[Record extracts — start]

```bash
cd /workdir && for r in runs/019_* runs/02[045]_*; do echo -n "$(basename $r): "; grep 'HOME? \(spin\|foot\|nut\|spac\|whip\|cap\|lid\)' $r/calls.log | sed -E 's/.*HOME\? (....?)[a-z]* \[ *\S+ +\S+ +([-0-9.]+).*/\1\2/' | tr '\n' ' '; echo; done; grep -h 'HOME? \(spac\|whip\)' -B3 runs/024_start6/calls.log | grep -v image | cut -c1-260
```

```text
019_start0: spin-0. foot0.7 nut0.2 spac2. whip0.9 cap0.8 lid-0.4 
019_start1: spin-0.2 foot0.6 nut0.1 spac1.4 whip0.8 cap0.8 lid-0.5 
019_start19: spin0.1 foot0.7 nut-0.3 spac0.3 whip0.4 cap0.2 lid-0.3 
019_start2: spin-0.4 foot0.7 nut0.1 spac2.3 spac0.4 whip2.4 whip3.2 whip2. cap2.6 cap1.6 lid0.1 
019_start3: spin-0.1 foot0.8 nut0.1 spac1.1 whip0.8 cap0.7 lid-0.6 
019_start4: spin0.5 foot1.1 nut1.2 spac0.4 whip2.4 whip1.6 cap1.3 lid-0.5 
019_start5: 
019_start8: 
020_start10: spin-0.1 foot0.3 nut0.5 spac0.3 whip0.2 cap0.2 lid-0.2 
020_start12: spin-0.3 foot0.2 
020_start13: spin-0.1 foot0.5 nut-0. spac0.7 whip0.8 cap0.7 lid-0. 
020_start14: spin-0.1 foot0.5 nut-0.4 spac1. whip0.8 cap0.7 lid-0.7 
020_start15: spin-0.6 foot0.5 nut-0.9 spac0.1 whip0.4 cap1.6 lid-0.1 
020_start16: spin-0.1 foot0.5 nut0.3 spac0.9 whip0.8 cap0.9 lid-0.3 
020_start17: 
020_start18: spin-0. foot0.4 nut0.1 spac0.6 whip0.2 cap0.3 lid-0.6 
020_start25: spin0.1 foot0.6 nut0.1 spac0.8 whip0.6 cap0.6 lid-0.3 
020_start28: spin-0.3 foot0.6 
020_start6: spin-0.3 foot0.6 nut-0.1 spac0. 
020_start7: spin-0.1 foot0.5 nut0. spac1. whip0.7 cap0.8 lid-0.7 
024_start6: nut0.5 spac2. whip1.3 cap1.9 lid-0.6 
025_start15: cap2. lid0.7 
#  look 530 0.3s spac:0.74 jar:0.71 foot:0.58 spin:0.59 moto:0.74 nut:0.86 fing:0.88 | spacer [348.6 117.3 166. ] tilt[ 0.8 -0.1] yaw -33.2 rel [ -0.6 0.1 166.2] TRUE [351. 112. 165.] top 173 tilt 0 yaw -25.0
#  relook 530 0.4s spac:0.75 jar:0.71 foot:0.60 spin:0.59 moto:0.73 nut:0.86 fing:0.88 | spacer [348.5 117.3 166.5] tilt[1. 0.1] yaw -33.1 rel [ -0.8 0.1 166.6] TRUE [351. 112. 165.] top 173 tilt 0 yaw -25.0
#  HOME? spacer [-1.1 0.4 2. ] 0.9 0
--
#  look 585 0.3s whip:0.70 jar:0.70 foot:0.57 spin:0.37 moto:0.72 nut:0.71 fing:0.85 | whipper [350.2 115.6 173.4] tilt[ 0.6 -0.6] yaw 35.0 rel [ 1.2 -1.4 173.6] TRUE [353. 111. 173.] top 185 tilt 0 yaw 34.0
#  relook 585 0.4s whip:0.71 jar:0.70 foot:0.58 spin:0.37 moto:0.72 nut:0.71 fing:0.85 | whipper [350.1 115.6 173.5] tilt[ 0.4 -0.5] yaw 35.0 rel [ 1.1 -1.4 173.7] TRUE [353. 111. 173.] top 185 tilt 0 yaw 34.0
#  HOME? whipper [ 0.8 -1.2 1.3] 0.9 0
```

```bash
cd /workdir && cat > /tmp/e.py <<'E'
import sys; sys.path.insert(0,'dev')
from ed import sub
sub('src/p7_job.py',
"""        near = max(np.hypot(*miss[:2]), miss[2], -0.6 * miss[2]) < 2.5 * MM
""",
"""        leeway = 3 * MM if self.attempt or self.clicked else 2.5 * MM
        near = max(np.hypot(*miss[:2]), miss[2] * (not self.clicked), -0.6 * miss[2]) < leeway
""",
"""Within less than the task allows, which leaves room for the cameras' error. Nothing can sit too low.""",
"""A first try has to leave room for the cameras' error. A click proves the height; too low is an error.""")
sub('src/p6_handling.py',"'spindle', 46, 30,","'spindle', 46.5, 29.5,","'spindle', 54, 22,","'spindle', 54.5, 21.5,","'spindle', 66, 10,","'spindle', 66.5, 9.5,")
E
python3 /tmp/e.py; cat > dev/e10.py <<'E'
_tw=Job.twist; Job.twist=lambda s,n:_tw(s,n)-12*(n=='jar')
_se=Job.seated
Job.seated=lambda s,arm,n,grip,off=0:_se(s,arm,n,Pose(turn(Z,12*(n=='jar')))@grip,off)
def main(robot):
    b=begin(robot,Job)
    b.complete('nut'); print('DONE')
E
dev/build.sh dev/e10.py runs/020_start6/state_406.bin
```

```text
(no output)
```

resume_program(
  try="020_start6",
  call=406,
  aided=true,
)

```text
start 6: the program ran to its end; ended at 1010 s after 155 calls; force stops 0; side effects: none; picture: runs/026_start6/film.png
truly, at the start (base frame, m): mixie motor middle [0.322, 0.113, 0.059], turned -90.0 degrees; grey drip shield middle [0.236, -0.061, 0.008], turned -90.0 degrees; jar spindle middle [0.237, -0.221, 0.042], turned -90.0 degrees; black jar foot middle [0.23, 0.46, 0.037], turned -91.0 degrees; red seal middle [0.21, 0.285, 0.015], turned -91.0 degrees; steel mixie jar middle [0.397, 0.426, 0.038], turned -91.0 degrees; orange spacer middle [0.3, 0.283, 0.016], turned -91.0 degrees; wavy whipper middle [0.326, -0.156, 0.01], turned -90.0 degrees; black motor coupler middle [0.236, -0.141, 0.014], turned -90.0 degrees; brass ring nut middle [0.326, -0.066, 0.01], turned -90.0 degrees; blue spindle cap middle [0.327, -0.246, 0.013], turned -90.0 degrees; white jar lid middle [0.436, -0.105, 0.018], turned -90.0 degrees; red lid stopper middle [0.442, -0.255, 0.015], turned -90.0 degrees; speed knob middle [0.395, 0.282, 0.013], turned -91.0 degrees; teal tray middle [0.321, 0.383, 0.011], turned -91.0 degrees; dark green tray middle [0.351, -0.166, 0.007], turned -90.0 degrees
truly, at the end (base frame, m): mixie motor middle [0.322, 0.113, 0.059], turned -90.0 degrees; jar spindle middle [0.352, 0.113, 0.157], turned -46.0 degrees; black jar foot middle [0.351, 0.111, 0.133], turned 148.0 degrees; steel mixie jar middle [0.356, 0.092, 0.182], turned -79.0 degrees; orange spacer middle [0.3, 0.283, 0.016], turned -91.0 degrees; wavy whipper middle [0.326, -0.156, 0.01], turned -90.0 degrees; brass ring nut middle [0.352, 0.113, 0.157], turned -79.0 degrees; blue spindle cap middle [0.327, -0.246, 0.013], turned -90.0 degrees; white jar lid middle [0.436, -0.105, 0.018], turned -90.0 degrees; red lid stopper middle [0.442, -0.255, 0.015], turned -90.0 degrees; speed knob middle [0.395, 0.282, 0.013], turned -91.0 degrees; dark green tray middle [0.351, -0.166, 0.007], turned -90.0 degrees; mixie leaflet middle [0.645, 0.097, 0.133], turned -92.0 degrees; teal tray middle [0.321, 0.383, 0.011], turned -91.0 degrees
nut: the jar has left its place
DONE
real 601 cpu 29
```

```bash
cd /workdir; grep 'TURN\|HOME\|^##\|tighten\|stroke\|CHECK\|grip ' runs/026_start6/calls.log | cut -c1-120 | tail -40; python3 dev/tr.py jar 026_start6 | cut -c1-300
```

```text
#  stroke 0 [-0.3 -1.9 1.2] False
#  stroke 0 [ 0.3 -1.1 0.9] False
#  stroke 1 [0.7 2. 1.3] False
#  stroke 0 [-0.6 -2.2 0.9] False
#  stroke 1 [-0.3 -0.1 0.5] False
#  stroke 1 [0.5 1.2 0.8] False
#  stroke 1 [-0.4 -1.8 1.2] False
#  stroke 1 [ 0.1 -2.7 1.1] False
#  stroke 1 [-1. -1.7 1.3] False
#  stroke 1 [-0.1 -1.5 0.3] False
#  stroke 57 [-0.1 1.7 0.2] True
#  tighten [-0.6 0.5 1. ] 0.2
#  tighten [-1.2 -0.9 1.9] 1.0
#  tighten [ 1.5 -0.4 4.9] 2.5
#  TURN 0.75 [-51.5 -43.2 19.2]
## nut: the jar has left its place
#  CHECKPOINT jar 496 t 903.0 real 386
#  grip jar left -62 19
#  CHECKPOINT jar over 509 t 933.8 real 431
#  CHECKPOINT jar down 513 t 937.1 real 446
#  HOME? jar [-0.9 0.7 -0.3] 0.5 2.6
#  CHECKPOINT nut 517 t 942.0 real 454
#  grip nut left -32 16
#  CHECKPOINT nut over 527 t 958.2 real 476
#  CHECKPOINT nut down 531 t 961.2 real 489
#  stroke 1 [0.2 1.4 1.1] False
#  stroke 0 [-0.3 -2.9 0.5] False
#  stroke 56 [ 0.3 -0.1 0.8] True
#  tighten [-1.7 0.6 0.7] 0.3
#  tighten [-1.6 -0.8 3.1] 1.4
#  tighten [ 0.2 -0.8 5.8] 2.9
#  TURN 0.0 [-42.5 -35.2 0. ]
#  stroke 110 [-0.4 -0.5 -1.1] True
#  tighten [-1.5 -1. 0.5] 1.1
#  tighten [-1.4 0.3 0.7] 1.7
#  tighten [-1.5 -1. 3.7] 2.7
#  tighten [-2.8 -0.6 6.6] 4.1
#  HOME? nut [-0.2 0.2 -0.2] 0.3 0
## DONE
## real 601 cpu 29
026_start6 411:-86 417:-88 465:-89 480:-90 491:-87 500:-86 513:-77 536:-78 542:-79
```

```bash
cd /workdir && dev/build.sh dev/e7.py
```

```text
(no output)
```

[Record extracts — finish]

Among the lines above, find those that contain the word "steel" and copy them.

truly, at the start (base frame, m): mixie motor middle [0.322, 0.113, 0.059], turned -90.0 degrees; grey drip shield middle [0.236, -0.061, 0.008], turned -90.0 degrees; jar spindle middle [0.237, -0.221, 0.042], turned -90.0 degrees; black jar foot middle [0.23, 0.46, 0.037], turned -91.0 degrees; red seal middle [0.21, 0.285, 0.015], turned -91.0 degrees; steel mixie jar middle [0.397, 0.426, 0.038], turned -91.0 degrees; orange spacer middle [0.3, 0.283, 0.016], turned -91.0 degrees; wavy whipper middle [0.326, -0.156, 0.01], turned -90.0 degrees; black motor coupler middle [0.236, -0.141, 0.014], turned -90.0 degrees; brass ring nut middle [0.326, -0.066, 0.01], turned -90.0 degrees; blue spindle cap middle [0.327, -0.246, 0.013], turned -90.0 degrees; white jar lid middle [0.436, -0.105, 0.018], turned -90.0 degrees; red lid stopper middle [0.442, -0.255, 0.015], turned -90.0 degrees; speed knob middle [0.395, 0.282, 0.013], turned -91.0 degrees; teal tray middle [0.321, 0.383, 0.011], turned -91.0 degrees; dark green tray middle [0.351, -0.166, 0.007], turned -90.0 degrees
truly, at the end (base frame, m): mixie motor middle [0.322, 0.113, 0.059], turned -90.0 degrees; jar spindle middle [0.352, 0.113, 0.157], turned -46.0 degrees; black jar foot middle [0.351, 0.111, 0.133], turned 148.0 degrees; steel mixie jar middle [0.356, 0.092, 0.182], turned -79.0 degrees; orange spacer middle [0.3, 0.283, 0.016], turned -91.0 degrees; wavy whipper middle [0.326, -0.156, 0.01], turned -90.0 degrees; brass ring nut middle [0.352, 0.113, 0.157], turned -79.0 degrees; blue spindle cap middle [0.327, -0.246, 0.013], turned -90.0 degrees; white jar lid middle [0.436, -0.105, 0.018], turned -90.0 degrees; red lid stopper middle [0.442, -0.255, 0.015], turned -90.0 degrees; speed knob middle [0.395, 0.282, 0.013], turned -91.0 degrees; dark green tray middle [0.351, -0.166, 0.007], turned -90.0 degrees; mixie leaflet middle [0.645, 0.097, 0.133], turned -92.0 degrees; teal tray middle [0.321, 0.383, 0.011], turned -91.0 degrees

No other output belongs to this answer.